Prices for oil and natural gas are subject to large fluctuations in response to relatively minor
changes in the supply of and demand for oil and natural gas, market uncertainty, and a variety of other
economic factors that are beyond our control. Any prolonged reduction in oil and natural gas prices will
depress the immediate levels of exploration, development, and production activity which could have a
material adverse effect on our consolidated results of operations and consolidated financial condition. Even
the perception of longer-term lower oil and natural gas prices by oil and natural gas companies can
similarly reduce or defer major expenditures given the long-term nature of many large-scale development
projects. Factors affecting the prices of oil and natural gas include:
- the level of supply and demand for oil and natural gas, especially demand for natural gas in
the United States;
- governmental regulations, including the policies of governments regarding the exploration for
and production and development of their oil and natural gas reserves;
- weather conditions and natural disasters;
- worldwide political, military, and economic conditions;
- the level of oil production by non-OPEC countries and the available excess production
capacity within OPEC;
- oil refining capacity and shifts in end-customer preferences toward fuel efficiency and the use
of natural gas;
- the cost of producing and delivering oil and natural gas; and
- potential acceleration of development of alternative fuels.
Our business is dependent on capital spending by our customers and reductions in capital
spending could have a material adverse effect on our consolidated results of operations.

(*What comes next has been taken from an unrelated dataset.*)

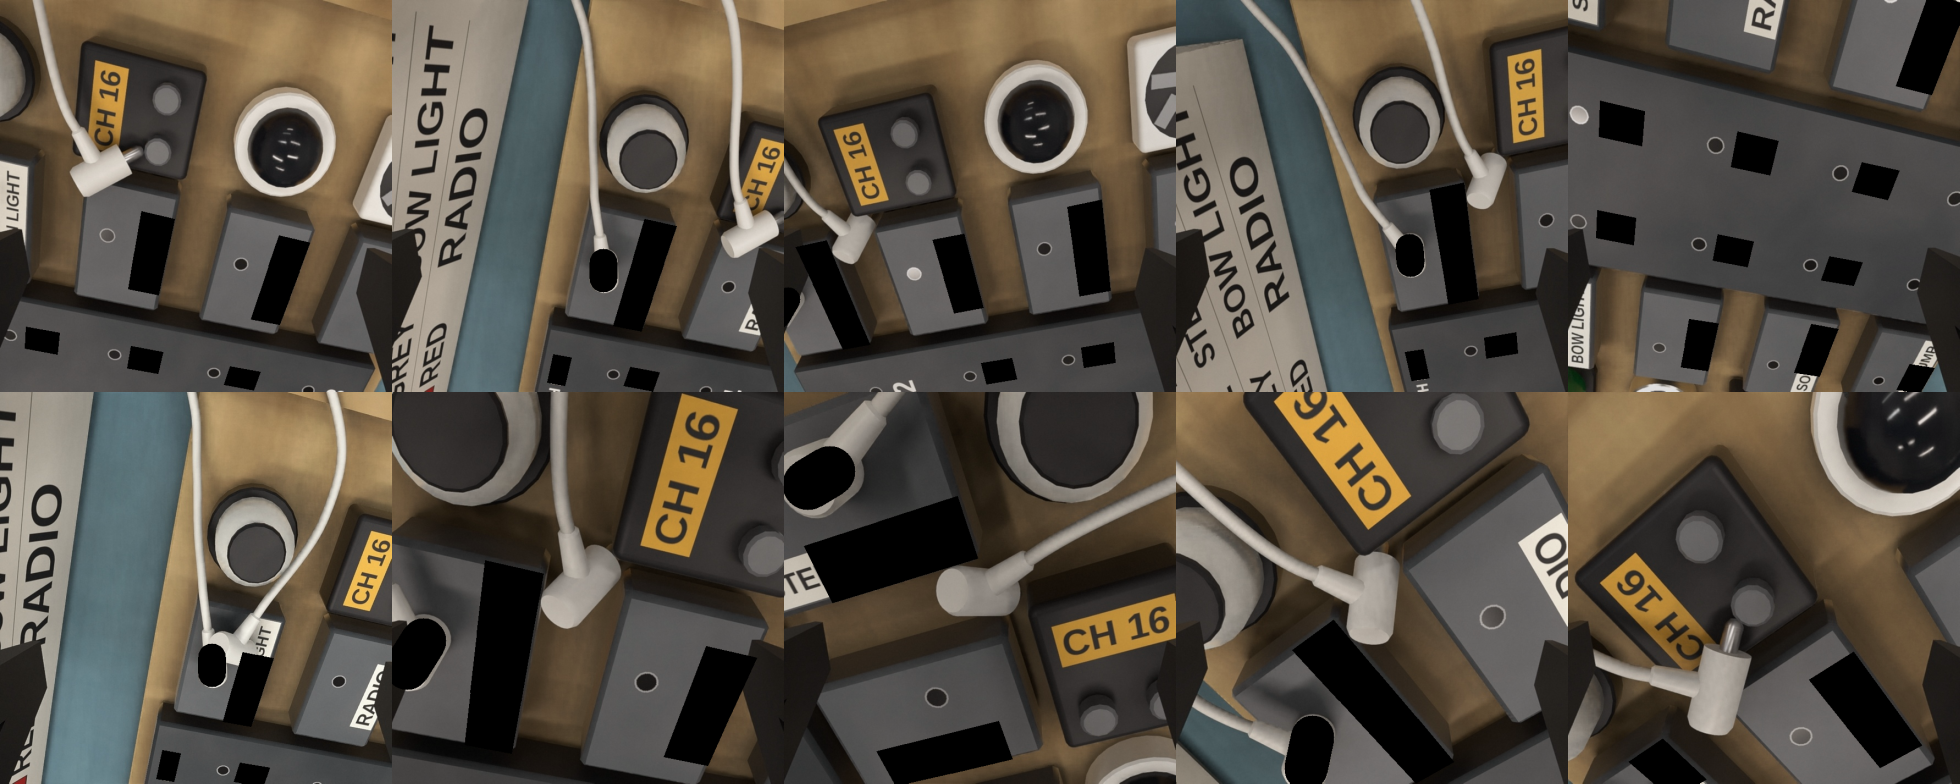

Our business is directly affected by changes in capital expenditures by our customers, and
restrictions in capital spending could have a material adverse effect on our consolidated results of
operations. Some of the changes that may materially and adversely affect us include:
- the consolidation of our customers, which could:
cause customers to reduce their capital spending, which would in turn reduce the demand
for our services and products; and
result in customer personnel changes, which in turn affect the timing of contract
negotiations; and
- adverse developments in the business and operations of our customers in the oil and natural
gas industry, including write-downs of reserves and reductions in capital spending for
exploration, development, and production.